Australia cigarette packagingPhoto by AFP

Following up on last year’s cigarette pack logo ban in Australia, a study published on the BMJ website has found that unbranded packs are an effective deterrent.

“Compared with branded pack smokers, those smoking from plain packs perceived their cigarettes to be lower in quality, tended to perceive their cigarettes as less satisfying than a year ago, were more likely to have thought about quitting at least once a day in the past week, and rate quitting as a higher priority in their lives.”

Australia cigarette packagingPhoto by Maria Nguyen

Standardised cigarette packaging is rightly on the political agenda here in the UK, but stories are emerging about David Cameron’s electoral strategist Lynton Crosby signing a contract with cigarette firm Philip Morris International (PMI) for lobbying services worth an estimated £6M.

That’s the same Lynton Crosby who, in a leaked document obtained by The Guardian, advised a group of private healthcare providers on how to exploit perceived “failings” in the NHS during Government plans for NHS reform.

Money first. Health second.

Via Zerofee.


I didn’t realize you were from the UK David! This may be a wacky idea but perhaps politicians shouldn’t have any industrial ties, as maybe, just maybe it could compromise their judgement.

Obviously it’s fantastic that lives are being saved by packaging and that design has purpose beyond the aesthetic. I’m just trying to figure out why alcohol packaging is still allowed to look nice.

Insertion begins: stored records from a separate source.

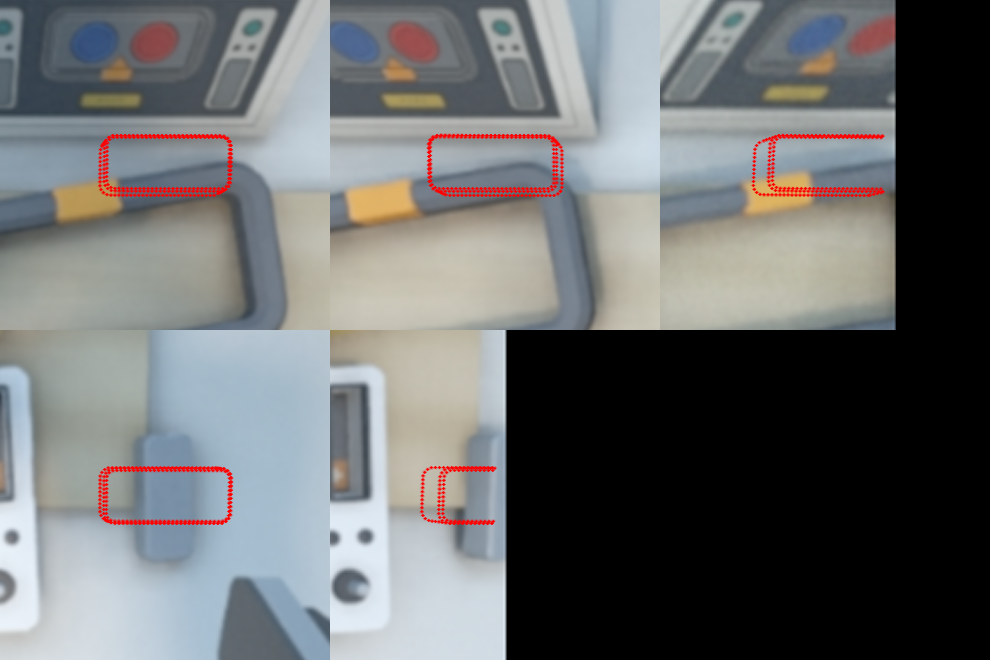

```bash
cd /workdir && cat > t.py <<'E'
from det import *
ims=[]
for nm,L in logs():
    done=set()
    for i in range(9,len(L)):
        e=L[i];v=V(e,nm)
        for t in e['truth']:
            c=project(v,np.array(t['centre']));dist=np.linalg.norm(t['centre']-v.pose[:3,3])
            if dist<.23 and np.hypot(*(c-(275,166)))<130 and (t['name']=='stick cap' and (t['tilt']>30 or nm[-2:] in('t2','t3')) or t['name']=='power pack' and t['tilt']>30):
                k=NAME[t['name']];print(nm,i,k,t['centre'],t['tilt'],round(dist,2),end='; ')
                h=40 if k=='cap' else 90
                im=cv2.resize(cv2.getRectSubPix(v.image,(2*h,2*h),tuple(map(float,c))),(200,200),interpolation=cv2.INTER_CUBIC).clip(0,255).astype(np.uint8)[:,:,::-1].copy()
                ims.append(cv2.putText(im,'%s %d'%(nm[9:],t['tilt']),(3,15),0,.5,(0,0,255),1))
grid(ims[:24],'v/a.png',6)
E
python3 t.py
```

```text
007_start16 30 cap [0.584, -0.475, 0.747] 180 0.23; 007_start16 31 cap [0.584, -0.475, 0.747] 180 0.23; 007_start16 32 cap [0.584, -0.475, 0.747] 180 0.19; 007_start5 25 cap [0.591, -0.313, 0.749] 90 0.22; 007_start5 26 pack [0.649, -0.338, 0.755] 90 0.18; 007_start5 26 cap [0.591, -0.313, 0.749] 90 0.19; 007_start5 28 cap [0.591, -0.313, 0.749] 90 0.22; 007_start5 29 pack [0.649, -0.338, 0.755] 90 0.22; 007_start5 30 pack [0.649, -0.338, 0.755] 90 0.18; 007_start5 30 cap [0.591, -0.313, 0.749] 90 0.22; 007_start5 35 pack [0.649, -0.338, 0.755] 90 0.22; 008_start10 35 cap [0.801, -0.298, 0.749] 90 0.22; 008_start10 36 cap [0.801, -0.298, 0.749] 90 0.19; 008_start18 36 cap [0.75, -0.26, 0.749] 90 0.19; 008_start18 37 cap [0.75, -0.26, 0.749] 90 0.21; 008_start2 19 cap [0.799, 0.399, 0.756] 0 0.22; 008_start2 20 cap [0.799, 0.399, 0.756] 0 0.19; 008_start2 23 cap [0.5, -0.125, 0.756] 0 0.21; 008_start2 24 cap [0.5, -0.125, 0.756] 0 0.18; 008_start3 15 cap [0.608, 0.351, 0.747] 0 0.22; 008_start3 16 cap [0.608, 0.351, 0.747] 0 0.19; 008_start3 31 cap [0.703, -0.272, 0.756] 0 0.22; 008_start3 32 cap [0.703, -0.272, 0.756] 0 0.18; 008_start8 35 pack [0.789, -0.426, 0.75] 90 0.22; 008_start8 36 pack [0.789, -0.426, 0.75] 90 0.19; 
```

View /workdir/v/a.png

Interesting, isn’t it, that opponents of plain packaging claim it doesn’t reduce smoking but are still prepared to pump millions into opposing it.

I remember reading about the packaging for cigarettes getting changed to make them less attractive. Glad to see its working. Just makes me wonder will tobacco companies lobby full force to get it overturned.

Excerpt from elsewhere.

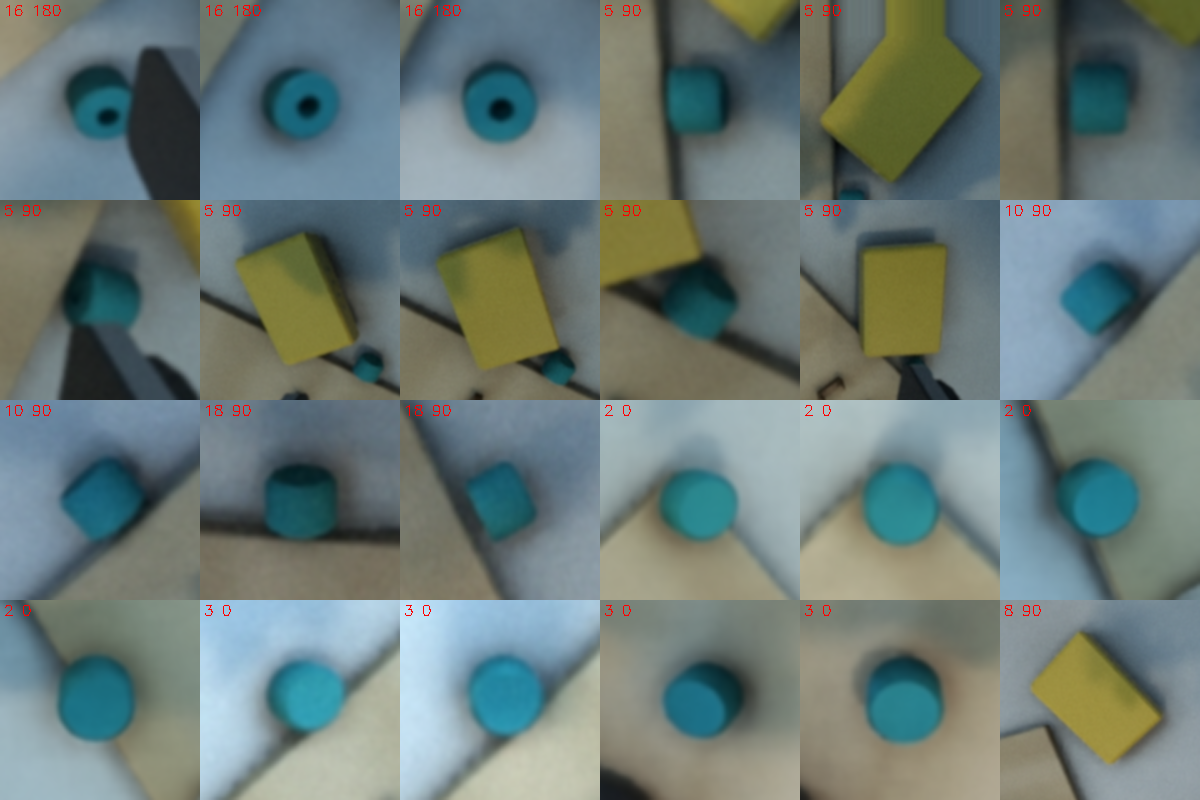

Actually, these cigarettes are branded. Instead of being branded with the manufacturer’s message, now they are branded with Australia’s anti-smoking message. Given the graphics, no wonder they are perceived as less satisfying.

Tim nailed it in his comment, a unbranded package would just be a white square box (and I guess, even that could be percieved as branding?)

It’s good though, a culturally accepted healthrisk like smoking should come with the warning, perhaps not for the older (or the odd; smokes for pleasure) but for the younger, easier influenced consumer group that doesn’t always get the message: Your actions have consequences.

This makes me think of your older post about morals and ethics in design David. Can’t remember if it was here or on your own site or on ID though!

The political ‘industrial ties’ is a BIG issue in my mind.
Nothing will change unless we bring in legislation which stops politicians from profiteering (even indirectly) from anything whilst they are practicing.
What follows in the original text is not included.